Crítica: Antes de ti

Antes de ti

Antes de ti (Me Before You) es la adaptación al cine del best-seller de 2012 escrito por Jojo Moyes. La autora británica se encarga de escribir ella misma (y ella sola) el guion de la película, por lo que los fans de la novela deberían estar cubiertos (vaya por delante que no la he leído, pero doy por sentado que se habrá mantenido fiel a su propia obra). Antes de ti es la historia de Louisa Clark (Emilia Clarke), Lou para los amigos, una peculiar chica de 26 años que vive en un pintoresco pueblo en mitad de la campiña inglesa y trabaja en una pastelería para ayudar a su familia a llegar a fin de mes. Tras ser despedida, Lou encuentra un trabajo en el castillo local y se convierte en la cuidadora y “animadora” de Will Traynor (Sam Claflin), un joven banquero adinerado que se quedó tetrapléjico después de un accidente. Antaño espíritu aventurero y emprendedor, Will ha perdido las ganas de vivir y se ha convertido en una persona cínica y huraña. Por eso Lou se propone enseñarle que la vida merece ser vivida y lo lleva en mil y una aventuras para devolverle la ilusión, lo que, como no podía ser de otra manera, resulta en enamoramiento.

posterantesdetiDirigida por Thea Sharrock, que debuta en el largometraje tras varios trabajos en la tele británica (The Hollow Crown¡Llama a la comadrona!), Antes de ti es el clásico melodrama romántico confeccionado a medida para “la chica de hoy en día”. Es decir, la película es pura fórmula; todo truco, cero corazón.
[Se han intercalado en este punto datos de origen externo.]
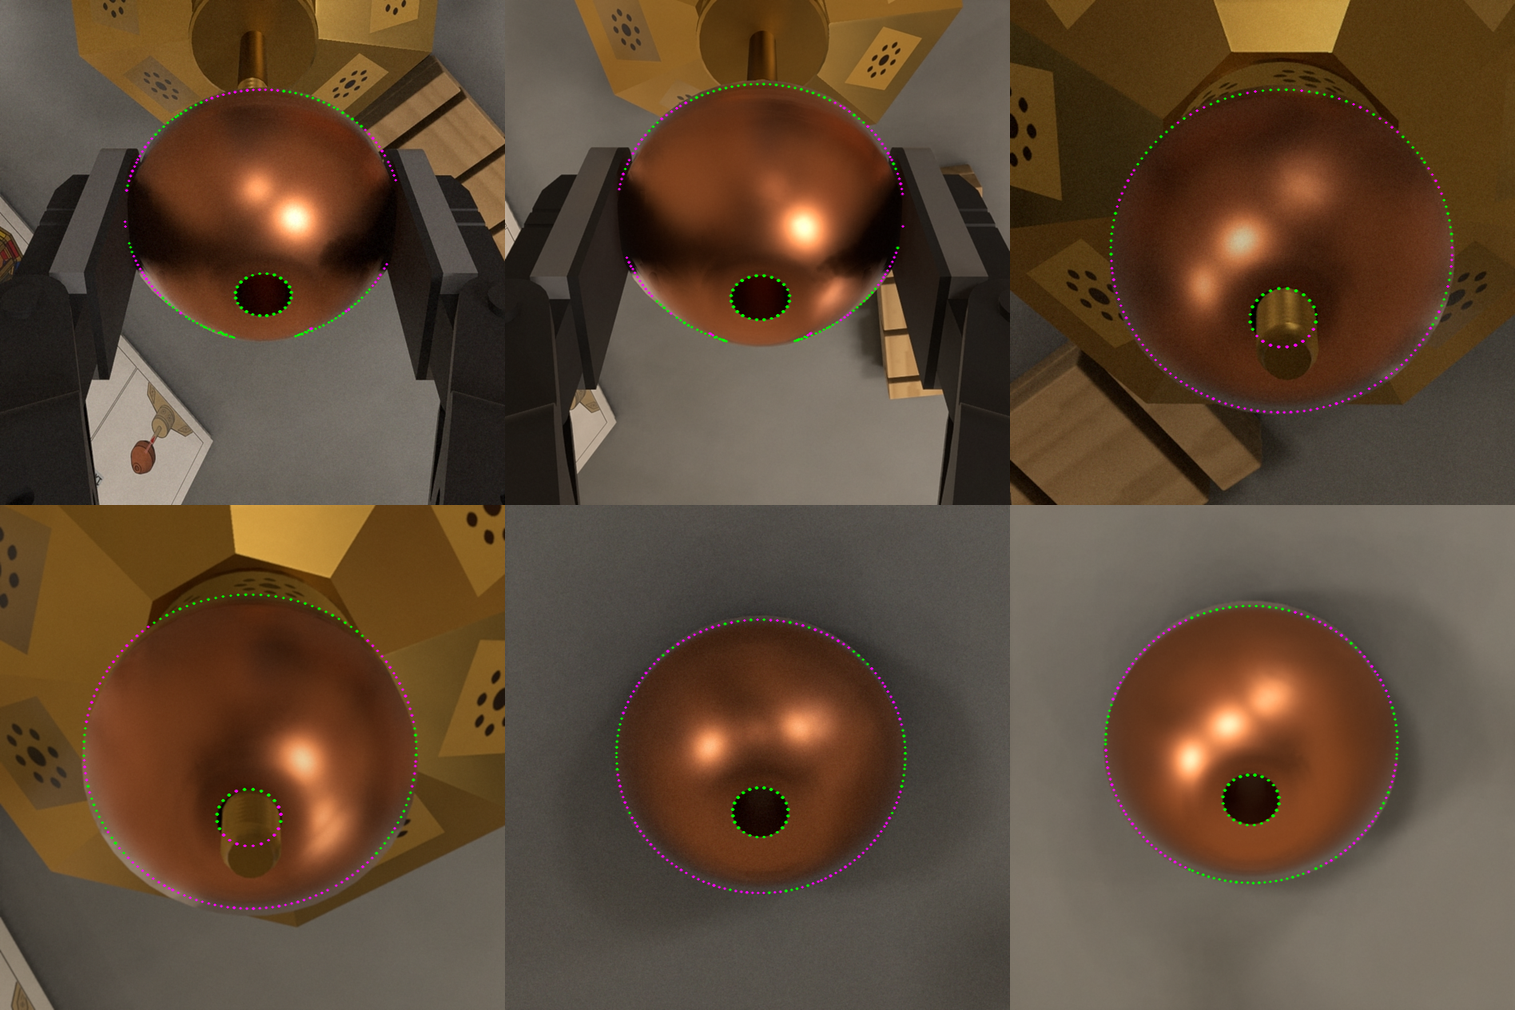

Aunque viene disfrazada de romance moderno (las inevitables y empalagosas baladas de Imagine Dragons o Ed Sheeran que no falten, la personalidad chispeante y singular de su protagonista, heroína “actual” que se diferencia de las demás vistiéndose de niña de 5 años), Antes de ti sigue tirando de los mismos clichés rancios de siempre para contar una historia que perpetúa los roles de la mujer y el hombre a través del género: A ver cuándo va a ser un chaval joven y dicharachero el que cuide y se enamore perdidamente de una mujer mayor que él, rica, y enferma en el cine. Antes de ti es el peor tipo de romance aspiracional, el que te da la falsa sensación de que tienes el control de tu vida, de tu futuro, cuando en realidad lo estás poniendo en manos de un hombre, que en última instancia será quien decida darte o no alas para volar. Lou es una marioneta, de los padres de Will, que la contratan como una novia de pago para que saque de la depresión a su atribulado niño con sus encantos; de Will, que le dice lo que tiene que hacer mientras él se mantiene férreo en sus propias decisiones, por muy cuestionables que sean; y de la autora, que la utiliza para lanzar su atrofiado mensaje motivador.

Emilia Clarke está muy bien como Daenerys Targaryen en Juego de Tronos, pero en esta película deja al descubierto sus limitaciones, con un trabajo interpretativo caracterizado por la sobreactuación y los tics (Sam Claflin pilla mucho mejor el punto a su personaje, lo cual afortunadamente amortigua lo de Clarke). La intención con Lou es construir a un personaje adorkable y desbordante a la hora de mostrar sus emociones, pero a Clarke se le va de las manos y acaba resultando empachosa, excesiva e irritante. Claro que la culpa no es solo suya, sino sobre todo de la directora, que explota esa supuesta adorabilidad para manipular constantemente las emociones del espectador con primeros planos de reacción en los que la sutilidad brilla por su ausencia. Y es que Antes de ti es pura pornografía sentimental (o “disability porn”, como dicen muchos), una película que discurre por los derroteros más predecibles y trata de compensar su falta de originalidad o personalidad forzando las emociones del espectador. El resultado es un trabajo plano y artificial, una pastelada lacrimógena (que supongo que los fans del libro apreciarán mucho más que yo) digna del “mejor” Nicholas Sparks.